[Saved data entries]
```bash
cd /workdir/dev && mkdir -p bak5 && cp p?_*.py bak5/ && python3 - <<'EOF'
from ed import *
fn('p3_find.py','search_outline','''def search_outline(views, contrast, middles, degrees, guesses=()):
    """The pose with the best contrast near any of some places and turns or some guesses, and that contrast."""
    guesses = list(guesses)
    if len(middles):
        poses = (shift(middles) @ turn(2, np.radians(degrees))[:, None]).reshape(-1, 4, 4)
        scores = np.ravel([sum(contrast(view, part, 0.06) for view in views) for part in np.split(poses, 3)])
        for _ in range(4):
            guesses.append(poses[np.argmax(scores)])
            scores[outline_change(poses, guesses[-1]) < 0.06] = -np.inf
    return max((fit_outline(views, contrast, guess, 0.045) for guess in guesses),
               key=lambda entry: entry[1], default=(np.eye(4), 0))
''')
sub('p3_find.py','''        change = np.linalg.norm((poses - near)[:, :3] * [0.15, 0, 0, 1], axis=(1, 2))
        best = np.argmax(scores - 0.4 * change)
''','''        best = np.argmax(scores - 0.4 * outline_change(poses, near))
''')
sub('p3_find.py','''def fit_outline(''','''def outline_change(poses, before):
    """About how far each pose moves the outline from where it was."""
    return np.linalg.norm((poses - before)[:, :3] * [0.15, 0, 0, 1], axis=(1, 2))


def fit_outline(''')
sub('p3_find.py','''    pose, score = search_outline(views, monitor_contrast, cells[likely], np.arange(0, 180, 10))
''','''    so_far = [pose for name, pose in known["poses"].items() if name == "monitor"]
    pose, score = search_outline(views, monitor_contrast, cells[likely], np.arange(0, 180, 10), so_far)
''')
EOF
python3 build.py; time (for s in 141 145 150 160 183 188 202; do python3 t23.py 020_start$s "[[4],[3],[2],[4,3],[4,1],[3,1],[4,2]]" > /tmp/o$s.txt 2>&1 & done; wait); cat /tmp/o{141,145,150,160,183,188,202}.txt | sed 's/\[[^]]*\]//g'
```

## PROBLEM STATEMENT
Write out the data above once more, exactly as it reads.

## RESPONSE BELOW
```bash
cd /workdir/dev && mkdir -p bak5 && cp p?_*.py bak5/ && python3 - <<'EOF'
from ed import *
fn('p3_find.py','search_outline','''def search_outline(views, contrast, middles, degrees, guesses=()):
    """The pose with the best contrast near any of some places and turns or some guesses, and that contrast."""
    guesses = list(guesses)
    if len(middles):
        poses = (shift(middles) @ turn(2, np.radians(degrees))[:, None]).reshape(-1, 4, 4)
        scores = np.ravel([sum(contrast(view, part, 0.06) for view in views) for part in np.split(poses, 3)])
        for _ in range(4):
            guesses.append(poses[np.argmax(scores)])
            scores[outline_change(poses, guesses[-1]) < 0.06] = -np.inf
    return max((fit_outline(views, contrast, guess, 0.045) for guess in guesses),
               key=lambda entry: entry[1], default=(np.eye(4), 0))
''')
sub('p3_find.py','''        change = np.linalg.norm((poses - near)[:, :3] * [0.15, 0, 0, 1], axis=(1, 2))
        best = np.argmax(scores - 0.4 * change)
''','''        best = np.argmax(scores - 0.4 * outline_change(poses, near))
''')
sub('p3_find.py','''def fit_outline(''','''def outline_change(poses, before):
    """About how far each pose moves the outline from where it was."""
    return np.linalg.norm((poses - before)[:, :3] * [0.15, 0, 0, 1], axis=(1, 2))


def fit_outline(''')
sub('p3_find.py','''    pose, score = search_outline(views, monitor_contrast, cells[likely], np.arange(0, 180, 10))
''','''    so_far = [pose for name, pose in known["poses"].items() if name == "monitor"]
    pose, score = search_outline(views, monitor_contrast, cells[likely], np.arange(0, 180, 10), so_far)
''')
EOF
python3 build.py; time (for s in 141 145 150 160 183 188 202; do python3 t23.py 020_start$s "[[4],[3],[2],[4,3],[4,1],[3,1],[4,2]]" > /tmp/o$s.txt 2>&1 & done; wait); cat /tmp/o{141,145,150,160,183,188,202}.txt | sed 's/\[[^]]*\]//g'
```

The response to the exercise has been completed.